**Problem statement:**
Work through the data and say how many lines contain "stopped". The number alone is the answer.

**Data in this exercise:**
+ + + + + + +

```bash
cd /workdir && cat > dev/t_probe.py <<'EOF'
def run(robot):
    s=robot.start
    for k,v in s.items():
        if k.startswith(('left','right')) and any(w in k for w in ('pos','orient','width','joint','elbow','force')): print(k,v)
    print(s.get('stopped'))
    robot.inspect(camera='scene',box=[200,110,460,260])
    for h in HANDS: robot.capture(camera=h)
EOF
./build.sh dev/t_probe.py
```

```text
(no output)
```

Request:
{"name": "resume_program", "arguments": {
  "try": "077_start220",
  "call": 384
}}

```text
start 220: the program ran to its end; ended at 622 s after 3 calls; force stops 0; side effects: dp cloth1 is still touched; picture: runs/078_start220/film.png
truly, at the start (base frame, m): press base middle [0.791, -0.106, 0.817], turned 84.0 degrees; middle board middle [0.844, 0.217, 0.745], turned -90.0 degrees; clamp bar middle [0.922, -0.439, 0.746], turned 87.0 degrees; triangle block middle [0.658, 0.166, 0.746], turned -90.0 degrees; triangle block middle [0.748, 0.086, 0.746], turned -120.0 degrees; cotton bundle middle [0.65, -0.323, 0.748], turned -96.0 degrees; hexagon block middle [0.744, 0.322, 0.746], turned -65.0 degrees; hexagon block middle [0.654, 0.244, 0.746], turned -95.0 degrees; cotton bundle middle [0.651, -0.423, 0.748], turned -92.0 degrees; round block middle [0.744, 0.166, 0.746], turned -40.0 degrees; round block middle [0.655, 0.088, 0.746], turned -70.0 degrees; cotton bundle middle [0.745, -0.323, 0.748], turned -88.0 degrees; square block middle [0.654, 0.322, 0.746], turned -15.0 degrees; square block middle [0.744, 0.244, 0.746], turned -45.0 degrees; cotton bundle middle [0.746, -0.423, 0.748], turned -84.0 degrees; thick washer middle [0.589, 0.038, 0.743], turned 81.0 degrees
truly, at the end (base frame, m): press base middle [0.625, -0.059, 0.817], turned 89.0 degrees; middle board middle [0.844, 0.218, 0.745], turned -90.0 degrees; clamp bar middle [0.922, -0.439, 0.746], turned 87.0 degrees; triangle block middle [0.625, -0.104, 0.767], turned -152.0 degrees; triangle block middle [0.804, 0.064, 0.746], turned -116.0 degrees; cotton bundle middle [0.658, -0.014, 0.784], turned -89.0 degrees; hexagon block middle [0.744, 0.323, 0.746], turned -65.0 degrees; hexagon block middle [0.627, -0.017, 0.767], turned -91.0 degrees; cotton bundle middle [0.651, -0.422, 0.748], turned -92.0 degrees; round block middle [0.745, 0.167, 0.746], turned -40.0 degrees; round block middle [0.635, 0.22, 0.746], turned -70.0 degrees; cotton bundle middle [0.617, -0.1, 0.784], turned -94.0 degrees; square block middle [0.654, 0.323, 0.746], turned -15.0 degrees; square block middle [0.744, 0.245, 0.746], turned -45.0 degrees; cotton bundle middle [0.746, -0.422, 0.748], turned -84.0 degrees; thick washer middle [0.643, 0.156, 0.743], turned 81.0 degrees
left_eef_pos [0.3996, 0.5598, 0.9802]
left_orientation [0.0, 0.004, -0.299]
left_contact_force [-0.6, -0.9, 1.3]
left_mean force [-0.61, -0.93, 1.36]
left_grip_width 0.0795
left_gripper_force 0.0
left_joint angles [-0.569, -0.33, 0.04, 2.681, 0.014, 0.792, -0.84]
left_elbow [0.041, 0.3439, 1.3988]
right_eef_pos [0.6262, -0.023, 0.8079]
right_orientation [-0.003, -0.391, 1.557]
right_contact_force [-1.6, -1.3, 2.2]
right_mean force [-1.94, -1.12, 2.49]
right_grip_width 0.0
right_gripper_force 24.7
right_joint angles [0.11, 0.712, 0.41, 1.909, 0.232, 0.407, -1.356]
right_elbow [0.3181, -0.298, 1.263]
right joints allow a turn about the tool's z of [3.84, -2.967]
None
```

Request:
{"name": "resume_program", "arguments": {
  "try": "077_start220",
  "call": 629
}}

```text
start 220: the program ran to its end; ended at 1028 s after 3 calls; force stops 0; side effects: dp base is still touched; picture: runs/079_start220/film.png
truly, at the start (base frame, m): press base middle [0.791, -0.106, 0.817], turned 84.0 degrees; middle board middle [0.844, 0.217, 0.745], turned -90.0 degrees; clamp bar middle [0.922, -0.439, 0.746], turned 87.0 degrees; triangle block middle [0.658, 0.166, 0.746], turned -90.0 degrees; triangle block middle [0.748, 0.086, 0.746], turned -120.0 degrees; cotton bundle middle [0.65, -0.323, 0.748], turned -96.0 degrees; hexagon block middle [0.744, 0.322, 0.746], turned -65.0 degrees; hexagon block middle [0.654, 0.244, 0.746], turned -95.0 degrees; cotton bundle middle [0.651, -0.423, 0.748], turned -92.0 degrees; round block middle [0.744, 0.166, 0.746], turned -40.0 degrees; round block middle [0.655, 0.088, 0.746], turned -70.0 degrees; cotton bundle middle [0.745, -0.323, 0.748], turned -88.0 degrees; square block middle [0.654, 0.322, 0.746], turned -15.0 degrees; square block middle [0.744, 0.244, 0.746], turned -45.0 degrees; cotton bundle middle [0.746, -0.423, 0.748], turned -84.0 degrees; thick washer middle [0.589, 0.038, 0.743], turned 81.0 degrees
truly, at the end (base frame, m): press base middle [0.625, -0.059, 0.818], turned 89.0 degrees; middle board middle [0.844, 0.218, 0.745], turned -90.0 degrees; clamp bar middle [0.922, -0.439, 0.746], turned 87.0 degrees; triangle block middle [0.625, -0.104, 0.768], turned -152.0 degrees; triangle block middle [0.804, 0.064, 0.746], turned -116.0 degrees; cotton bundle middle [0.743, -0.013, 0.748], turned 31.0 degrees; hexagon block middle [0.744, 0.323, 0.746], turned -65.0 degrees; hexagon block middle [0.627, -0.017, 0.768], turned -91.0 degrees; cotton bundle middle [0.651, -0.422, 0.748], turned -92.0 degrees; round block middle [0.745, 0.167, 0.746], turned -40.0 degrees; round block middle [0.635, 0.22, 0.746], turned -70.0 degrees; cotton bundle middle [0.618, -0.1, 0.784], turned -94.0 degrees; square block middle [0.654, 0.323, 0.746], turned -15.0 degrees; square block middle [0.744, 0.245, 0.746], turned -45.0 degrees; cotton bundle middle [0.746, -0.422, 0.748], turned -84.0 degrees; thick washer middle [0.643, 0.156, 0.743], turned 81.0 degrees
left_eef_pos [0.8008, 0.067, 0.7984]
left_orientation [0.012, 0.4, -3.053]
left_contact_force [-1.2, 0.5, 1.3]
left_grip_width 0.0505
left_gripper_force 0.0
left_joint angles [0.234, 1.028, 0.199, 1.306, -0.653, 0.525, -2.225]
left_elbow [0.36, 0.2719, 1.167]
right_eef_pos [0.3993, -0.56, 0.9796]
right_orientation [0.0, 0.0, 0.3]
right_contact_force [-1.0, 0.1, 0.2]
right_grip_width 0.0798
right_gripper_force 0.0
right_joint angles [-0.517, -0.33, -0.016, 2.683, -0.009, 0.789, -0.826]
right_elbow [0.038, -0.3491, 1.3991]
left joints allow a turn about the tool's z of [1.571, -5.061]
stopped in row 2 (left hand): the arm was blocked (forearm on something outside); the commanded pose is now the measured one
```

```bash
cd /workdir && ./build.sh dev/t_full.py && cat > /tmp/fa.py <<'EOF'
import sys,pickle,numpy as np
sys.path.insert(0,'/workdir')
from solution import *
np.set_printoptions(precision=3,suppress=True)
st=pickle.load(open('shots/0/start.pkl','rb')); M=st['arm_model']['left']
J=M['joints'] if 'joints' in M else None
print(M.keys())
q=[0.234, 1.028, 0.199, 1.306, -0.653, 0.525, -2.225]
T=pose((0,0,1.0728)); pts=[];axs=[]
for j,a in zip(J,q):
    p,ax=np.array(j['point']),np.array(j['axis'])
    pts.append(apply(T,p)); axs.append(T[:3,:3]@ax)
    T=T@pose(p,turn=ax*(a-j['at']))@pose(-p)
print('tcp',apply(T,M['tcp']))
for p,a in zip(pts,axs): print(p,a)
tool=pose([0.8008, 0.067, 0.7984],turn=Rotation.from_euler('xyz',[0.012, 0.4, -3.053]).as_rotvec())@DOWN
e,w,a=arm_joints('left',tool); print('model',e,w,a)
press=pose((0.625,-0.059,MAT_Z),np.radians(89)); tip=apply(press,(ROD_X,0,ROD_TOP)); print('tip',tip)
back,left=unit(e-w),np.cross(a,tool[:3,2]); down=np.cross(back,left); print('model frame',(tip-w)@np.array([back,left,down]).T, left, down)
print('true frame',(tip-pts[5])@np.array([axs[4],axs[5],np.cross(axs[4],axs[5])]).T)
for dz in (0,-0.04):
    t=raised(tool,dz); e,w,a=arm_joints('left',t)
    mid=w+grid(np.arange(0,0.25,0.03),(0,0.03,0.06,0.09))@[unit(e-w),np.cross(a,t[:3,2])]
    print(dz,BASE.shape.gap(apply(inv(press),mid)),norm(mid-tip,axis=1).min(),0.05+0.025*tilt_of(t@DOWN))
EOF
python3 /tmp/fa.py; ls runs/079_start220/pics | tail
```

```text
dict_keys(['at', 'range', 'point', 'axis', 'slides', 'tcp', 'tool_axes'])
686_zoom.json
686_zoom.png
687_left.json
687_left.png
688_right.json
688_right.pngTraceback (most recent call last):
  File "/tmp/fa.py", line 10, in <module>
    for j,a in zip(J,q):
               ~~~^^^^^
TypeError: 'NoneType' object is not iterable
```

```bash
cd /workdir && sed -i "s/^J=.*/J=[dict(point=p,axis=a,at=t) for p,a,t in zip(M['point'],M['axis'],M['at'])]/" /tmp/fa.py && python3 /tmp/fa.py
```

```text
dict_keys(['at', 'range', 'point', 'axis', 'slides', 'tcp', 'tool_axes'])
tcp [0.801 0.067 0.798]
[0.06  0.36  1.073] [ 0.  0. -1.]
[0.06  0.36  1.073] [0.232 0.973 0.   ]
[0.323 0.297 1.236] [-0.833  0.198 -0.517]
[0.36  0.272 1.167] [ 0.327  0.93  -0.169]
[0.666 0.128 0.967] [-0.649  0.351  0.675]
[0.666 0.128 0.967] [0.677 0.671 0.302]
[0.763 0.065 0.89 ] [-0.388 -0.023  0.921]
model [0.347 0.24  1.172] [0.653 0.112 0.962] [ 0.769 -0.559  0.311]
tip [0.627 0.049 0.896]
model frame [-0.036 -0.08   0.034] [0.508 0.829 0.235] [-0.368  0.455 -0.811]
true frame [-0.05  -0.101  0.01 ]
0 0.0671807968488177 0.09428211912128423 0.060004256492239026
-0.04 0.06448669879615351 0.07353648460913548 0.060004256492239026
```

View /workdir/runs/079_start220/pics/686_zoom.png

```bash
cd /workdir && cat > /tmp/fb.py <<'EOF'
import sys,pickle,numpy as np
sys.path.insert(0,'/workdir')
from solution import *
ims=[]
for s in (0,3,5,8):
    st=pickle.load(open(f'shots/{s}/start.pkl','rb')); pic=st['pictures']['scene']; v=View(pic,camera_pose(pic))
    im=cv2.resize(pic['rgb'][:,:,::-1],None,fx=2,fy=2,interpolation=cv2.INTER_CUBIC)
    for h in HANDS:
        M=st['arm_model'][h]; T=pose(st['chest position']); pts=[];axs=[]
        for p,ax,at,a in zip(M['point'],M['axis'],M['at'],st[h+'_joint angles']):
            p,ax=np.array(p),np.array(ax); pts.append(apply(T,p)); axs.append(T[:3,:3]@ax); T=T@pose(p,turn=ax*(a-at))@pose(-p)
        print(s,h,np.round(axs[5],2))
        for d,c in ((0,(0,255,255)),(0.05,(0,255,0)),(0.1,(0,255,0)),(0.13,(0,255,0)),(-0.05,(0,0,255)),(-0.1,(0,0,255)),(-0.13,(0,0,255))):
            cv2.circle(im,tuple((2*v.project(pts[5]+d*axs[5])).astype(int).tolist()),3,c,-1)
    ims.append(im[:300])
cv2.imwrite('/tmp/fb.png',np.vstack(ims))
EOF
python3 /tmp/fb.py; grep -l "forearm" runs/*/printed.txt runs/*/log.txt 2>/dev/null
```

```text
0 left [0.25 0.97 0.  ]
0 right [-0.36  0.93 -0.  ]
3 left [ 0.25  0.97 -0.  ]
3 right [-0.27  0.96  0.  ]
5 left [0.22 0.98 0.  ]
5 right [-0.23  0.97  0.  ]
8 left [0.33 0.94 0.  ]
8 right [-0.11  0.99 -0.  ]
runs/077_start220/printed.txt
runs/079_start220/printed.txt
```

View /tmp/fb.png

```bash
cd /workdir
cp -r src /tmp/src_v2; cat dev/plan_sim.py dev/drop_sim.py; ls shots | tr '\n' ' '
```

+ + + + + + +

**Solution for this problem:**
2